The wafer lift system according to the invention substantially improves the rigidity of the connection between the lift hoop and the lift shaft and substantially reduces vibration of the lift hoop as the lift hoop is moved by the lift actuator. Also, the wafer lift system substantially reduces vibration transferred to the lift pins and the substrate, resulting in decreased likelihood of contaminant generation, breakage of the lift pins, and/or damages to devices formed on the substrate.

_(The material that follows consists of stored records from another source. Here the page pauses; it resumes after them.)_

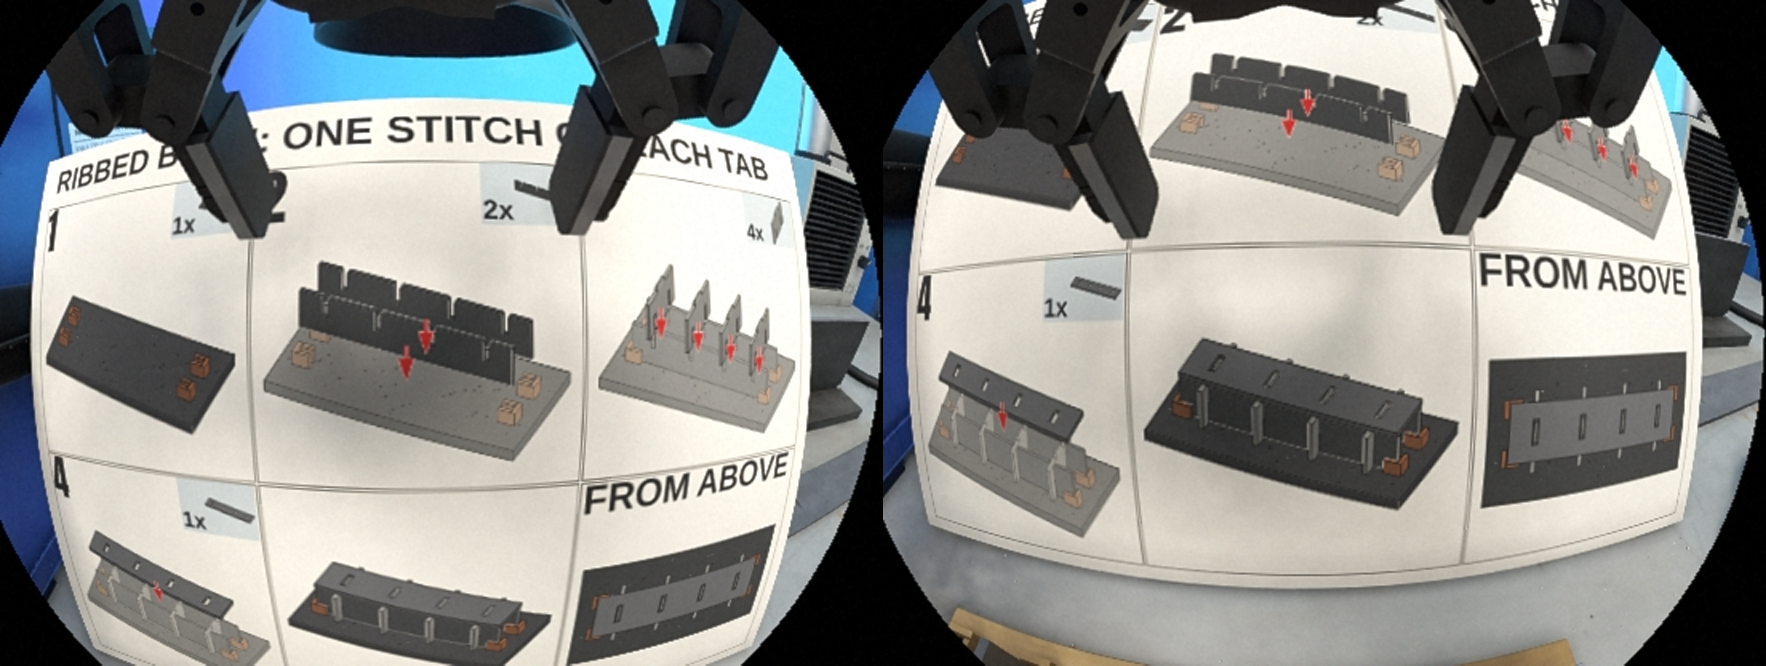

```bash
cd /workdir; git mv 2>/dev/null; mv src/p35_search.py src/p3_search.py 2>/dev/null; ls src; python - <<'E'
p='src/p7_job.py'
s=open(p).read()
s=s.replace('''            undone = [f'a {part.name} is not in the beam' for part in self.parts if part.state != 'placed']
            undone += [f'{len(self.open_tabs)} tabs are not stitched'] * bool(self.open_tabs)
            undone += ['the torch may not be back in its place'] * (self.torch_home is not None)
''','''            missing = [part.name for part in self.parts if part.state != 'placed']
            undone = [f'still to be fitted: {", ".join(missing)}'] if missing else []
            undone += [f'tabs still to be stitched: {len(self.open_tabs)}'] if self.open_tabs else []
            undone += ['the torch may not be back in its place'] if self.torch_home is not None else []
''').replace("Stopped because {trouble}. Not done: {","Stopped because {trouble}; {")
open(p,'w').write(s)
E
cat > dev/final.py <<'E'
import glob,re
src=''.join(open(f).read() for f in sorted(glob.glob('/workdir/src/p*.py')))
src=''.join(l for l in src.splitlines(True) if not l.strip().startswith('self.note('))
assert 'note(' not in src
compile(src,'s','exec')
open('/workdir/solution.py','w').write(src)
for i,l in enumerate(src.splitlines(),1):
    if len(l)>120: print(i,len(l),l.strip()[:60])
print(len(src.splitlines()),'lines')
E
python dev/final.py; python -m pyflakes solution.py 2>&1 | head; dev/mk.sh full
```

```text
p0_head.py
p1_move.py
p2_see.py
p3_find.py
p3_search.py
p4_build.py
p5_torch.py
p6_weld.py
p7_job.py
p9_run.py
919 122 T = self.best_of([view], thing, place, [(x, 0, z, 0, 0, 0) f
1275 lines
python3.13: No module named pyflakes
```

Furthermore, the wafer lift system substantially reduces the number of parts required for the system and eliminates outgassing problems of the typical sleeve/shaft lift configuration.

While the foregoing is directed to the preferred embodiment of the present invention, other and further embodiments of the invention may be devised without departing from the basic scope thereof, and the scope thereof is determined by the claims that follow.

Claims

WHAT IS CLAIMED IS:

1. An apparatus for positioning a substrate relative to a substrate support member, comprising: a lift hoop having a hoop key, the lift hoop disposed in moveable engagement with substrate; and a lift shaft having a shaft key disposed in an interlocked arrangement with the hoop key.

2. The apparatus of claim 1, further comprising: a lift actuator connected to the lift shaft.

3. The apparatus of claim 1, further comprising: a plurality of lift pins disposed through the substrate support in positions engageable with the lift hoop.

4. The apparatus of claim 1, further comprising: a plurality of lift pins disposed on the lift hoop and extending through the substrate support.

5. The apparatus of claim 1, wherein the hoop key comprises two or more wedges extending from a surface of the lift hoop, and wherein the shaft key comprises two or more mating wedges extending from a distal end of the lift shaft.

6. The apparatus of claim 5, wherein the hoop key further comprises a tapered flange extending radially outward from each wedge.

7. The apparatus of claim 1, further comprising: a fastener extending through a hole on the lift hoop and a cavity in the lift shaft, the fastener releasably securing the lift hoop to the lift shaft.

8. The apparatus of claim 7, wherein the fastener comprises a threaded bolt, and wherein the cavity in the lift shaft includes a threaded portion.

9. The apparatus of claim 7, wherein the hole on the lift hoop is located centrally through the hoop key, and wherein the cavity in the lift shaft is located centrally through the shaft key.

10. The apparatus of claim 1, wherein the lift hoop and the hoop key are machined from a monolithic piece of material.

11. The apparatus of claim 1 , wherein the hoop key is attached to the lift hoop through one or more methods selected from the group consisting of adhesive bonding, welding, and mechanical fastening.